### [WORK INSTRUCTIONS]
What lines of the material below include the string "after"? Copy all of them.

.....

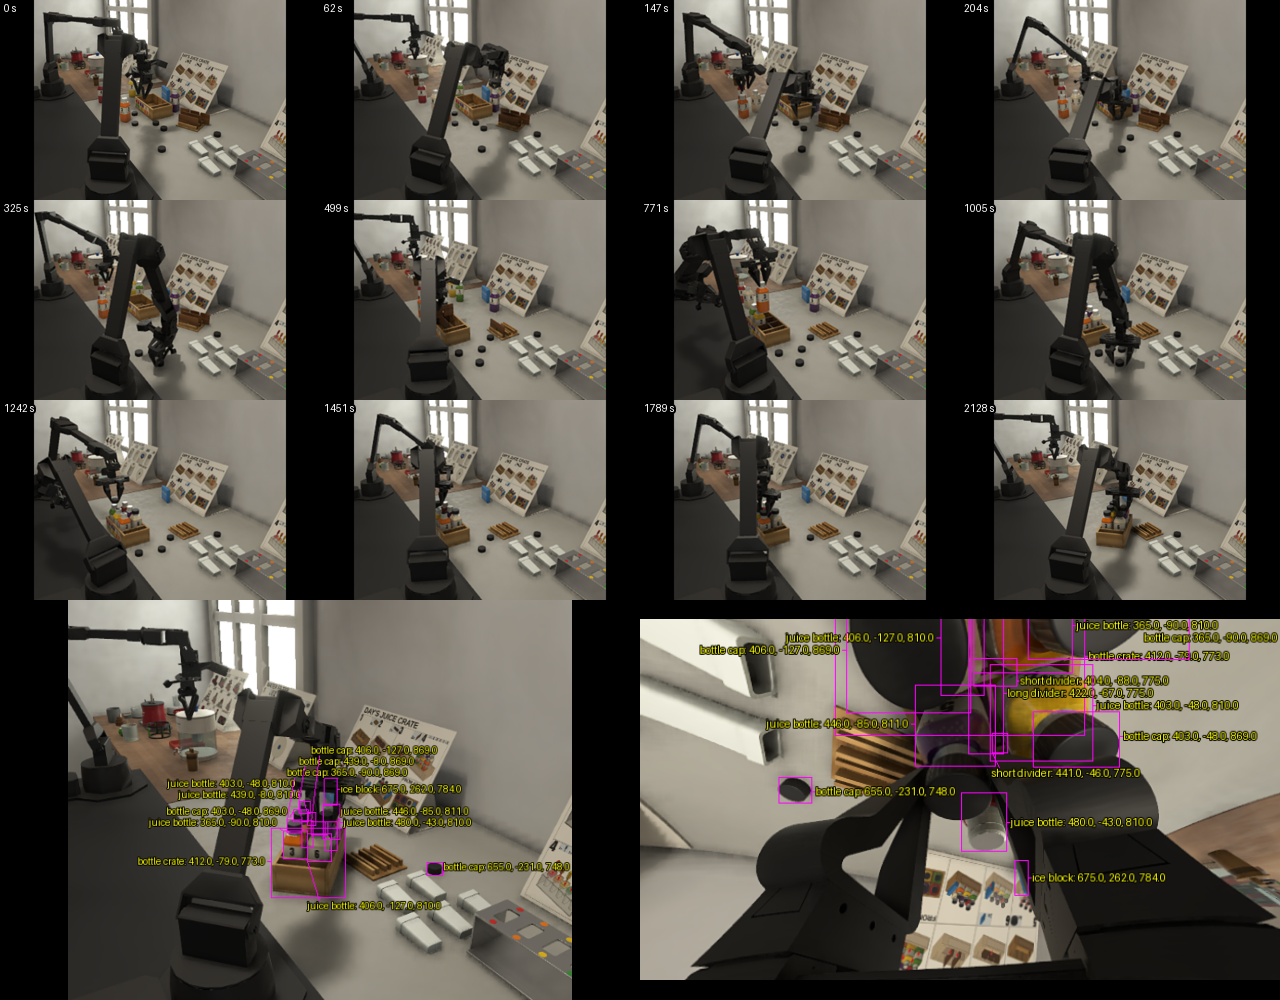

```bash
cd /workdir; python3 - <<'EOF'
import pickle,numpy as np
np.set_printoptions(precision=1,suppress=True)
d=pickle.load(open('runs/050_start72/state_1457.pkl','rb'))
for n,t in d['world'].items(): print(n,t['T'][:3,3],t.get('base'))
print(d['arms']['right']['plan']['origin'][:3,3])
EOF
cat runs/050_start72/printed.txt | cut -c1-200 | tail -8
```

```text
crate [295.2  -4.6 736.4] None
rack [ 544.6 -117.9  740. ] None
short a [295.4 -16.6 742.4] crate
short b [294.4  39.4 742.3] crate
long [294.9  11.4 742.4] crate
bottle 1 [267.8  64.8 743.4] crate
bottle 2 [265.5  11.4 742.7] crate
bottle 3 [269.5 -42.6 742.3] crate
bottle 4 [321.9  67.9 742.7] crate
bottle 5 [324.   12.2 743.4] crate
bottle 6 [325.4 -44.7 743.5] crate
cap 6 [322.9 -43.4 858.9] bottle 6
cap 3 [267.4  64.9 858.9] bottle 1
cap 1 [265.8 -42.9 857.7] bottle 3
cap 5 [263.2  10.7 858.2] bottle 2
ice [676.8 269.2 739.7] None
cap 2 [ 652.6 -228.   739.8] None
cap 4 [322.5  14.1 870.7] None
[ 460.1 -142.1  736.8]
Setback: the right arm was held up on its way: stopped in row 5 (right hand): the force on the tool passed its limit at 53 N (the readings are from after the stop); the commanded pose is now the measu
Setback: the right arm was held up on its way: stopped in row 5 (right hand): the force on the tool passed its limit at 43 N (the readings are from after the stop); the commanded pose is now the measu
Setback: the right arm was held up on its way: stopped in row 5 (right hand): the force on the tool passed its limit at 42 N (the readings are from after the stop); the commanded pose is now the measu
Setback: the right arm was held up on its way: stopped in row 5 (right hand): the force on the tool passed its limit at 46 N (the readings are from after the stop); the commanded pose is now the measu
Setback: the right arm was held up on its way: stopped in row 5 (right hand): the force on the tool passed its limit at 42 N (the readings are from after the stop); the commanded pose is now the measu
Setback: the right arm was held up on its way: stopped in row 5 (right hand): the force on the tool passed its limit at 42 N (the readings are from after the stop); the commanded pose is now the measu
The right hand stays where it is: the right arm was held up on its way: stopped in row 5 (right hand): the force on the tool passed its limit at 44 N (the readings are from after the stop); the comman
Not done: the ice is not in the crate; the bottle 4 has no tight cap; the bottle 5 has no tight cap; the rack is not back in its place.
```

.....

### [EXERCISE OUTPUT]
Setback: the right arm was held up on its way: stopped in row 5 (right hand): the force on the tool passed its limit at 53 N (the readings are from after the stop); the commanded pose is now the measu
Setback: the right arm was held up on its way: stopped in row 5 (right hand): the force on the tool passed its limit at 43 N (the readings are from after the stop); the commanded pose is now the measu
Setback: the right arm was held up on its way: stopped in row 5 (right hand): the force on the tool passed its limit at 42 N (the readings are from after the stop); the commanded pose is now the measu
Setback: the right arm was held up on its way: stopped in row 5 (right hand): the force on the tool passed its limit at 46 N (the readings are from after the stop); the commanded pose is now the measu
Setback: the right arm was held up on its way: stopped in row 5 (right hand): the force on the tool passed its limit at 42 N (the readings are from after the stop); the commanded pose is now the measu
Setback: the right arm was held up on its way: stopped in row 5 (right hand): the force on the tool passed its limit at 42 N (the readings are from after the stop); the commanded pose is now the measu
The right hand stays where it is: the right arm was held up on its way: stopped in row 5 (right hand): the force on the tool passed its limit at 44 N (the readings are from after the stop); the comman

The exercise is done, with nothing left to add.